The layout of the entire town is almost just as it was at the turn of the nineteenth century.

SOMEBODY'S looking after it. Apparently a bunch of somebodies.

I'll be featuring this little burg in my next few installments. I already featured a few choice chimneys from there back a while ago.

So if you're ever tooling along the Savannah River in McCormick County, slow down and look around, because Mt. Carmel disappears awfully fast.

Saints preserve us and say it ain't so.
 

I was immediately drawn to the shutters. Likely hand-planed from local longleaf pine, they are fast and solid. The design is austere, but a faint pride of workmanship seems to flow from them. It was only faint because there was more work to do.
 

But the doors grabbed me and held me the way certain Vestiges do.
 

They have seen many successions of locks and handles, as evidenced by the round escutcheon (now empty of spindle and knobs) and by several holes that hint at a long-gone mortise lock. A closer exam of the latest padlock and hasp, partway up the meeting stile, shows that this door isn't even locked in the proper sense; the hasp is only attached to the door without the T-astragal and the screws are missing from the static door. If either of these doors were ever static, being in a store. In fact, the only thing keeping the doors together is the short hank of clothesline looped through one of the holes in each door and tied together in front.

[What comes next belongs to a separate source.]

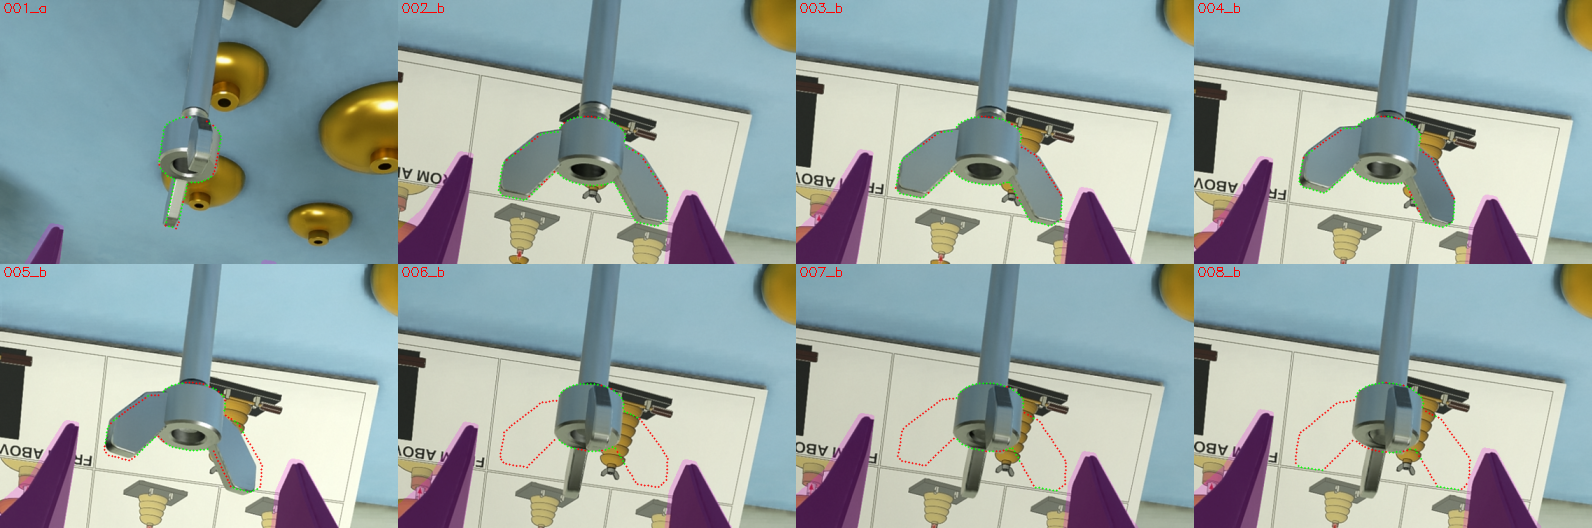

The same lighthanded but striking workmanship can be seen in the lower panels of the doors that can be seen in the shutters; probably the same craftsman. But it is the upper panels that really catch my eye.

There are surface-mounted planks covering what was once possibly glass but more likely screen (which can be seen on the left panel sticking out behind the wood). The tops of these planks are fastened to the door with small tongues of steel shoved through loops of the same metal fastened to the upper rail.
 

It looks like these were not created when the store was closed up, but were likely put in place every night while it was in operation.

What I REALLY like about the panels is that they appear to be made of extremely wide wood. Still very thin (around a quarter inch), but wide as the Savannah. The cracks in them are curved and follow the grain of the wood, proving they are not laminated from smaller pieces.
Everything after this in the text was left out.